Голос нежный, голос многострунный,
Льстивая, смеющаяся речь,-
запрокинув голову, читала Маркарян. Длинная ее шея смутно белела в сумраке.
– Господи! – заговорил Ять громко, дождавшись конца чтения. – Какие вы все милые, чудесные, бесконечно славные люди! Как трогательны ваши сборы, на которых пьют, только чтобы преодолеть смущение, столь свойственное высоким, чистым душам, стесняющимся слишком патетических разговоров! Как я люблю вас всех, право, и как я счастлив, что все вы снова вместе, что Бог сделал меня вашим современником, что он кладет краски так густо…
Он заметил вдруг, что его никто не слушает. На концах моста по-прежнему читали стихи, молодежь чокалась и хохотала – застолье было уже неуправляемо.
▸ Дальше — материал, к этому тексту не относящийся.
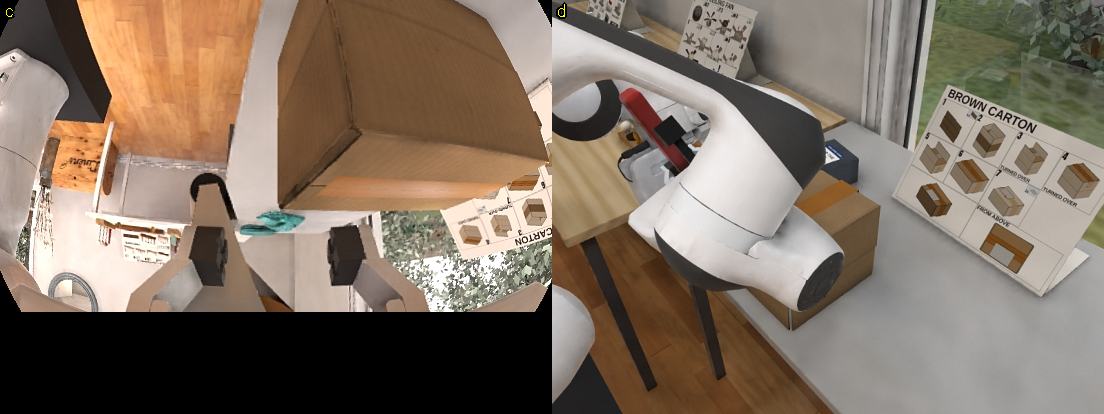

Однако в этом невнимании померещился ему не только апогей общего веселья, когда уже не до тостов, но и, знак подчеркнутого отчуждения: он не был с ними в самое трудное время, не участвовал в противостоянии и не заслужил нынешнего праздника – и пьяное его умиление было сродни беззаконной радости инвалида, получившего пулю в колено в первом же бою и теперь празднующего победу вместе с теми, кто ее завоевал.
– Не говорите глупостей, – услышав его мысли, как если бы они были произнесены вслух, строго сказал Грэм. – Считать себя лишним всегда соблазнительно, особенно когда каждый человек на счету. Все, что было сказано, – услышано; сказанное – хорошо.
Тут встал Працкевич; он улыбался дрожащей, судорожной улыбкой, словно боясь, что в любую секунду может утратить власть над собою – и заранее извинялся за припадок безумия; обычно он старался пережидать приступы у себя в царскосельском доме, вдали от всех, но иногда сумасшествие настигало внезапно, и он не успевал спрятаться. Теперь он слишком нервничал: любое напряжение – будь то напряжение счастья или отчаяния – опасно было для его больного мозга; и чтобы не провалиться в трясину, он хватался за стихи с их безупречной кристаллической структурой.